7/ - Aider à la construction des programmes – et à leur mise en œuvre - de formation initiale et continue, sur la
question, dans les écoles relevant du Ministère de la Justice : Ecole nationale de la magistrature (ENM), Ecole
nationale d’administration pénitentiaire (ENAP), Centre de formation de la protection judiciaire de la jeunesse. Il
ne pourrait s’agir ici que de propositions et de mises à disposition de ressources dans le respect de la compétence
des écoles à déterminer contenus et méthodes d’enseignement.
8/ - Participer à l’élaboration de nouveaux instruments statistiques au sein du Ministère de la Justice, assurant
une production régulière sur le sujet. Là encore, il ne s’agit pas de se substituer aux services compétents, mais
d’être un lieu de réflexion, une force de propositions et de mobilisation de moyens.

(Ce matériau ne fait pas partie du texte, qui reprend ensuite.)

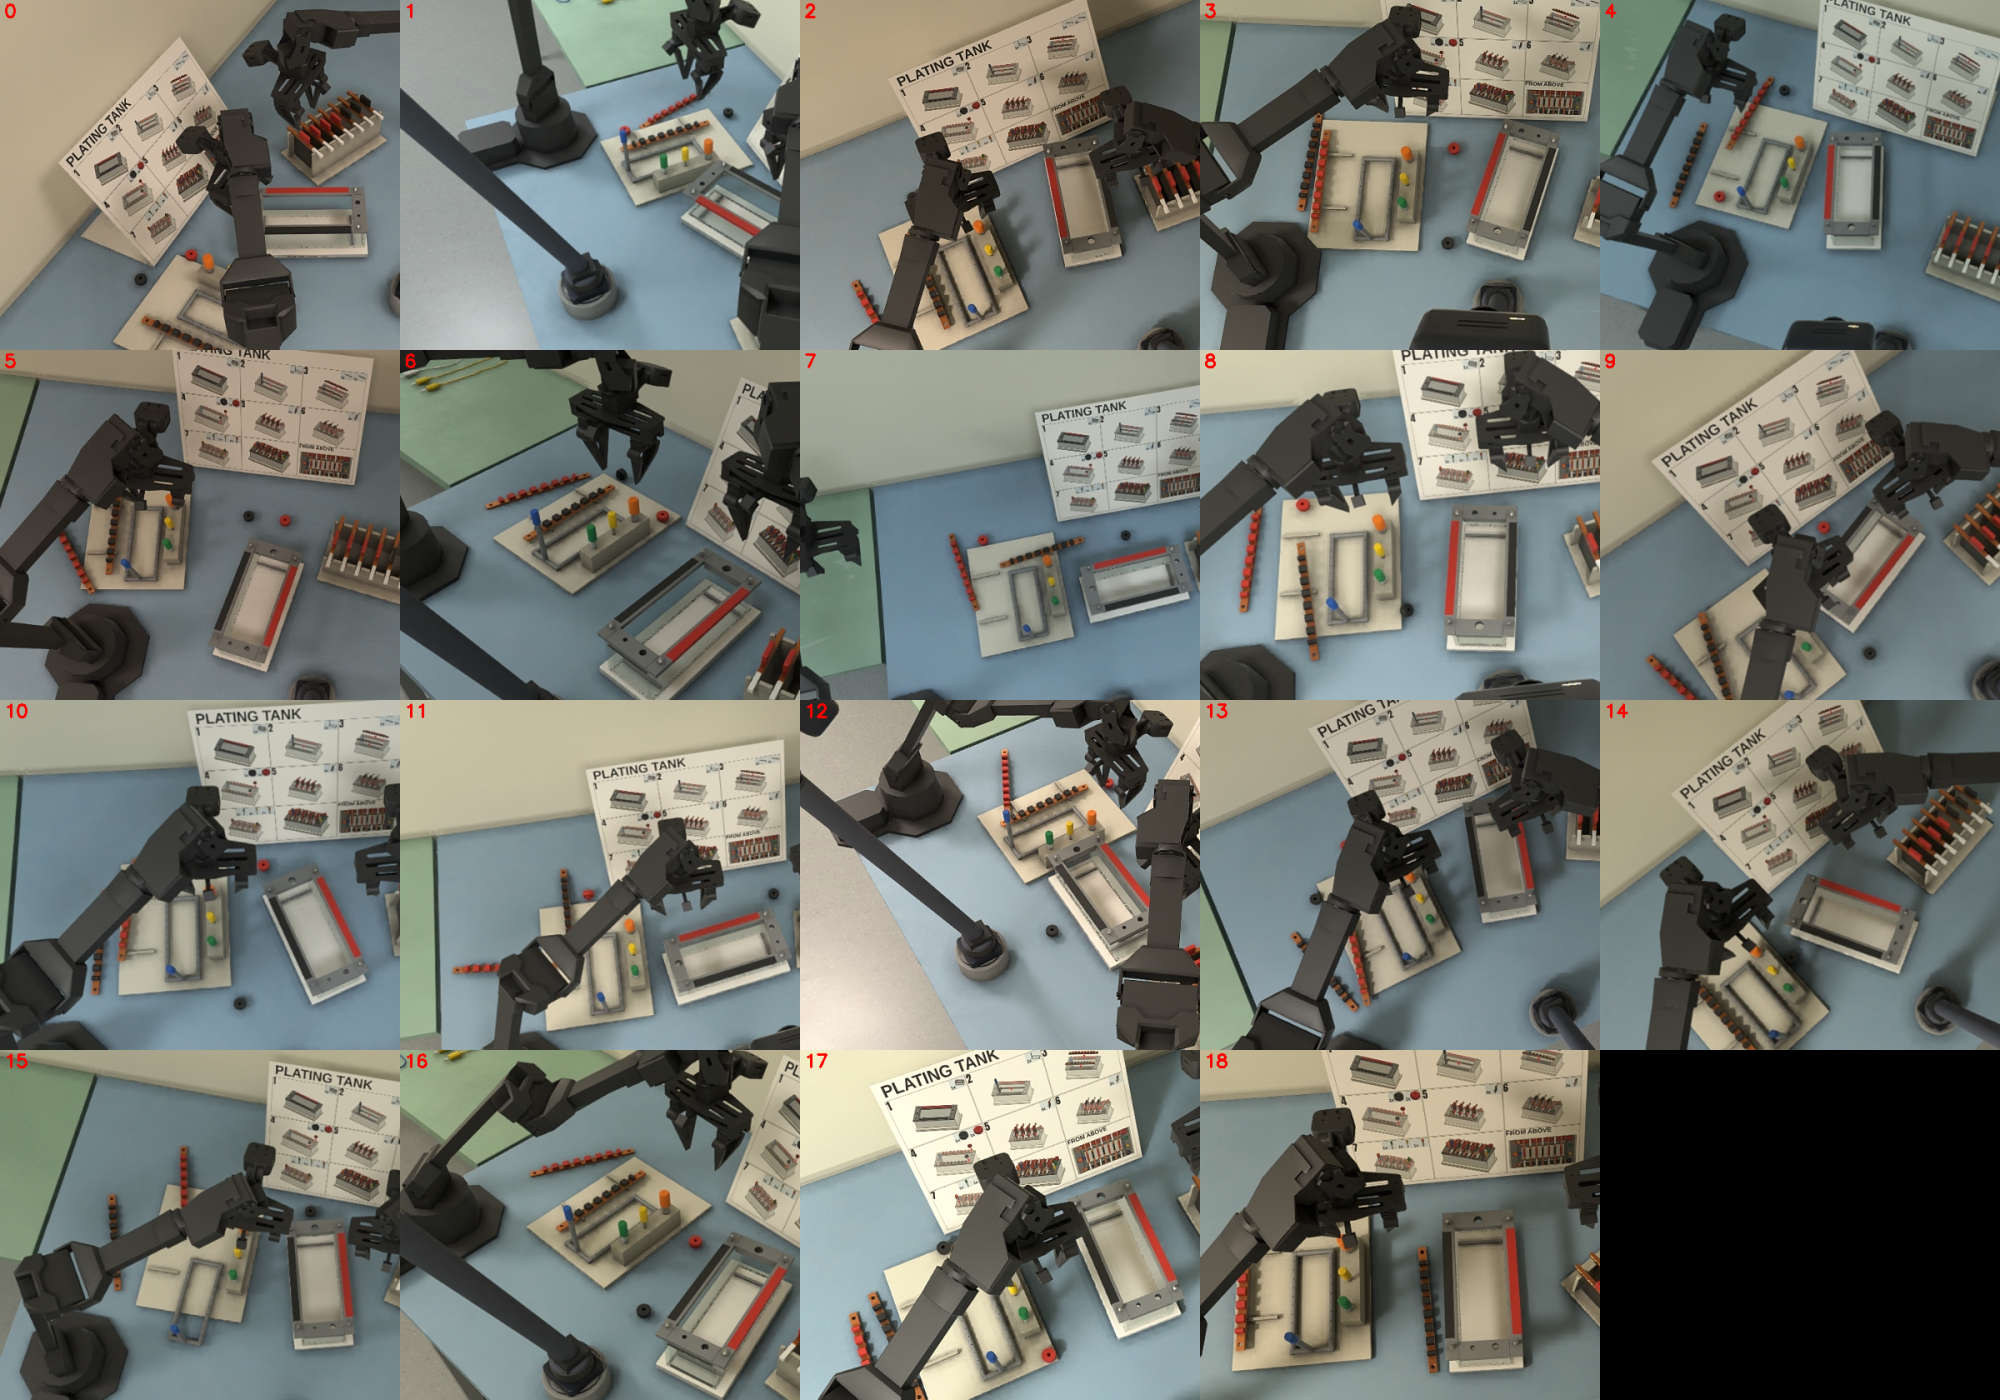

9/ - Mobiliser la communauté scientifique, dans toute sa diversité, sur ces questions, afin qu’elle apporte sa
contribution à l’élaboration de nouveaux programmes de recherches pluridisciplinaires
qui devraient être pilotés et financés par la mission de recherche « Droit & Justice ».
10/ - Faciliter la coopération avec nos partenaires européens, pour une meilleure connaissance des systèmes
juridiques, des pratiques (« bonnes » ou « mauvaises ») et des résultats du traitement de la récidive, coopération
qui devrait aussi inclure la réalisation d’enquêtes, en parallèle, reposant sur des méthodologies identiques (du
moins compatibles entre elles).
11/ - Rédiger un rapport annuel, largement diffusé (conférence de presse et internet) rendant compte des
avancées concernant les objectifs définis supra.
12/ - On pourrait aussi y trouver des recommandations de toutes natures, susceptibles d’améliorer le traitement
de la récidive des infractions pénales.